エレクトロニクス産業のあらゆる分野で、静電気管理の重要性が増しており、より
専門性と知識を有する静電気技術者の育成、社内の地位確立・向上が要請されてい
ます。主任ESD COORDINATORは、ESD COORDINATORの一ランク上の資格であり、静電気
管理の国際規格であるIEC61340シリーズ規格に基づく研修と試験により、認証され
ます。
主任 ESD COORDINATOR資格認証基準は以下の通りです。
(1) ESD COORDINATOR登録者で、その後2年以上の実務経験があること。

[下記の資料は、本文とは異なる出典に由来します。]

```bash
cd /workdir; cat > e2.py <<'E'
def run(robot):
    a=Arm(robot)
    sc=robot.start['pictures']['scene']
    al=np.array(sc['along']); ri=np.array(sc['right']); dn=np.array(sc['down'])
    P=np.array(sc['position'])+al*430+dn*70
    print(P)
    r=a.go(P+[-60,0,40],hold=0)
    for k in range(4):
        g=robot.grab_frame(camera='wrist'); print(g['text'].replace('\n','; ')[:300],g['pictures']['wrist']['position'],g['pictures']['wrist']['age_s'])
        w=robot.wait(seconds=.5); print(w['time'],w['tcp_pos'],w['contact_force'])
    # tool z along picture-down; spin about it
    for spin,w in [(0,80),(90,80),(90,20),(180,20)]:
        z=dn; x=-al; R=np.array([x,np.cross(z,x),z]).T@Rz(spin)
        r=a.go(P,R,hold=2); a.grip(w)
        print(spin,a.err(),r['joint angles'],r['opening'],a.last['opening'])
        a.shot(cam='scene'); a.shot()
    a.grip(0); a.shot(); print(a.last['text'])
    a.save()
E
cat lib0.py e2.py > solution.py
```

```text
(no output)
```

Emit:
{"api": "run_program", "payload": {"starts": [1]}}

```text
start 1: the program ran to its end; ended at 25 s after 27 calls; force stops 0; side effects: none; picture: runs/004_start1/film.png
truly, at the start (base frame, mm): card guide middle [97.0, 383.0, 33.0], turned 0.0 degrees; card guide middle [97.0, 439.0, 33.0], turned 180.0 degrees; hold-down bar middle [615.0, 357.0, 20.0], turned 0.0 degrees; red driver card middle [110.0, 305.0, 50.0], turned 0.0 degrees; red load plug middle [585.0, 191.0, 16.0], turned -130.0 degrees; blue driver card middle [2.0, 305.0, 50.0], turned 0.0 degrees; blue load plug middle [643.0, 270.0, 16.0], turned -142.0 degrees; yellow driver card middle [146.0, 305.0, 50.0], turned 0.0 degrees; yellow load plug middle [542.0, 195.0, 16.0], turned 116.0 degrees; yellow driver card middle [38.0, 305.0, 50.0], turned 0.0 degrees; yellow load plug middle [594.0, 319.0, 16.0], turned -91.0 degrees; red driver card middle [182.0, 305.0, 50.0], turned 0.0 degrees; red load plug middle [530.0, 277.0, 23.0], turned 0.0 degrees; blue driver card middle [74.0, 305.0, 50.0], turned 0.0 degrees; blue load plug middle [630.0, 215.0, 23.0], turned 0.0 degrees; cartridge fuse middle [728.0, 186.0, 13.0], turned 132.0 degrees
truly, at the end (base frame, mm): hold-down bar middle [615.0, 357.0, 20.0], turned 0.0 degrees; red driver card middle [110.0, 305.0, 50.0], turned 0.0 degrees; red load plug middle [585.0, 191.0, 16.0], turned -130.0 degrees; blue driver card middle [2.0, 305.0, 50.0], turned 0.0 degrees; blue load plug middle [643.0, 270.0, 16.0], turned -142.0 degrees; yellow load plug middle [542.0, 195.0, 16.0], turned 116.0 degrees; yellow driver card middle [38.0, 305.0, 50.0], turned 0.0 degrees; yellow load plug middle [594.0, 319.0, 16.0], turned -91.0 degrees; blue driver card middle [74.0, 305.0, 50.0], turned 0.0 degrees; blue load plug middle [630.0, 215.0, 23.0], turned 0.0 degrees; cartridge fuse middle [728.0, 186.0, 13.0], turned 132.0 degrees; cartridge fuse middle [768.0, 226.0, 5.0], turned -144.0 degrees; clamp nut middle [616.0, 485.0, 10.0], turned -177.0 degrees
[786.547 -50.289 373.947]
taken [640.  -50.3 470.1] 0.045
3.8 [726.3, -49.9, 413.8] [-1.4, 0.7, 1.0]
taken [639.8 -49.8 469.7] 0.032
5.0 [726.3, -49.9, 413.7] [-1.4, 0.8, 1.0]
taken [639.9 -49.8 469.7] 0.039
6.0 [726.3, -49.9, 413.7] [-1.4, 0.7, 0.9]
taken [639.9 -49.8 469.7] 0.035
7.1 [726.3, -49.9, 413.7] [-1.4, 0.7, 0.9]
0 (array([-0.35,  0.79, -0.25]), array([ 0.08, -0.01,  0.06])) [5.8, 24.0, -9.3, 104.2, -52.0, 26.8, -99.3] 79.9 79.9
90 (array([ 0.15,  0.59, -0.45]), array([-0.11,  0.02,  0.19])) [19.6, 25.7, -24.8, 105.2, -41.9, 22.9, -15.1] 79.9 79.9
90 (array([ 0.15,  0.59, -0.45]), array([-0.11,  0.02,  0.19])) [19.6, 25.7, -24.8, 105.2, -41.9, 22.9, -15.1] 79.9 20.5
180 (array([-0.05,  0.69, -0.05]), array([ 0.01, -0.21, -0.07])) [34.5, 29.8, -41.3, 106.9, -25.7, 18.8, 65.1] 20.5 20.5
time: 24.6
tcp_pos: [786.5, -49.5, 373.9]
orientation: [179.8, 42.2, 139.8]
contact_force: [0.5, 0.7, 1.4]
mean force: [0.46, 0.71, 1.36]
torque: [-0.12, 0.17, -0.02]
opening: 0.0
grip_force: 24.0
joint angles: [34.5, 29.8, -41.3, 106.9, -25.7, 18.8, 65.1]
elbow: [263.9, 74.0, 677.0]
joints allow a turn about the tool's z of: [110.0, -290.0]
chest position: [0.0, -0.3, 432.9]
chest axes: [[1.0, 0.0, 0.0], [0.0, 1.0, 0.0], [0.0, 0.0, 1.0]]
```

(2) 年1回行われるRCJ主催の主任ESD COORDINATORのためのセミナーを受講すること。
セミナー内容は、RCJS-5-1が引用しているIEC 61340シリーズ規格(静電荷拡散性能
試験方法、帯電性試験方法、抵抗測定方法、履物の静電気特性試験方法、部品試験
方法(HBM、MM)、静電気監査方法など)の解説と実演です。
(3) 上記セミナーと同時に行う試験、または再試験(適宜開催)に合格すること。
主任ESD COORDINATORを取得するには、セミナーと試験を受講する必要があります。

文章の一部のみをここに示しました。